The LeBlancs had been married for 17 years and had resided continuously together. Mrs. LeBlanc had attended to the care of the children while her husband worked as a barber, and shortly before her death had begun a wig business which was somewhat akin to her husband's occupation.

Mrs. BeBlanc was 38 years old at the time of her death and had a reasonable life expectancy of more than 30 years.[1] We believe that an award of $10,000.00 is grossly inadequate to compensate LeBlanc for his loss of the love, affection, companionship, society and association that he *924 could reasonably have expected from his wife, had she not been killed because of the Department's negligence. Under the facts and circumstances we set the award to the widower at $30,000.00.

The award of $10,000.00 to the 15 year old son is within the range of the wide discretion vested in the trial judge. C.C. art. 1934(3). However, we believe that a six year old girl's need for a mother's moral and physical guidance, training and care is substantially greater and accordingly increase that award to $15,000.00.

Funeral expenses in the amount of $1,333.00 were adequately proved and should be included in the judgment. Plaintiffs are entitled to collect this amount, although the proceeds of insurance policies paid all but $67.00. Hall v. State Through Department of Highways, supra.

The cause of Mrs. LeBlanc's death was listed as asphyxiation due to drowning. She undoubtedly sustained some amount of conscious pain and suffering during the last minutes of her life, since this type of death is slow and not instantaneous. Physical evidence indicated that she struggled to escape from the car. Her husband's petition sought an award for this item of damages, and plaintiffs are entitled thereto under C.C. art. 2315. However, because of the lack of specific proof of the amount of such suffering, we will set the award at $2,000.00. Hall v. State Through Department of Highways, supra.

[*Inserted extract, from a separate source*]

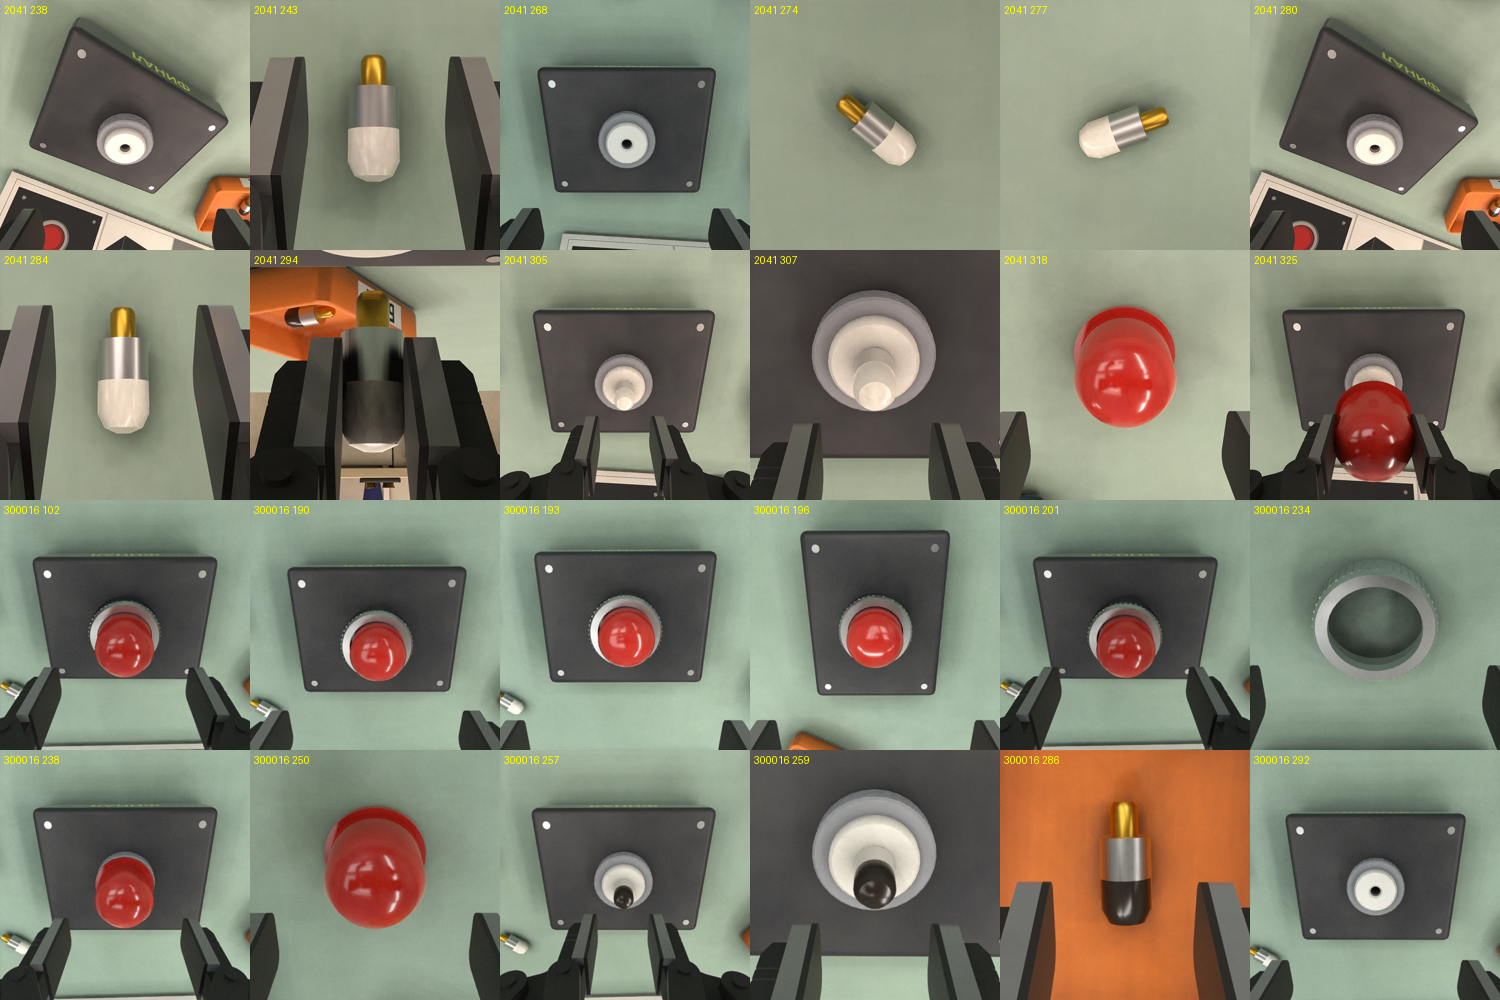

For these reasons, the judgment of the trial court is amended to increase the awards to Hubert Joseph LeBlanc,[2] individually, from $10,000.00 to $31,333.00, and as administrator of the estate of his minor child, Natalie M. LeBlanc, from $10,000.00 to $15,000.00. The sum of $2,000.00 is further awarded Hubert Joseph LeBlanc, individually and as administrator of the estate of his minor children, Cornel H. LeBlanc and Natalie M. LeBlanc, for the damages sustained by Mrs. Nita LeBlanc, prior to her death. As amended, the judgment is affirmed.

Affirmed.

NOTES

[1] See R.S. 47:2405.

[2] While the appeal was pending, LeBlanc died, and his son was substituted as plaintiff individually and as tutor of his minor sister.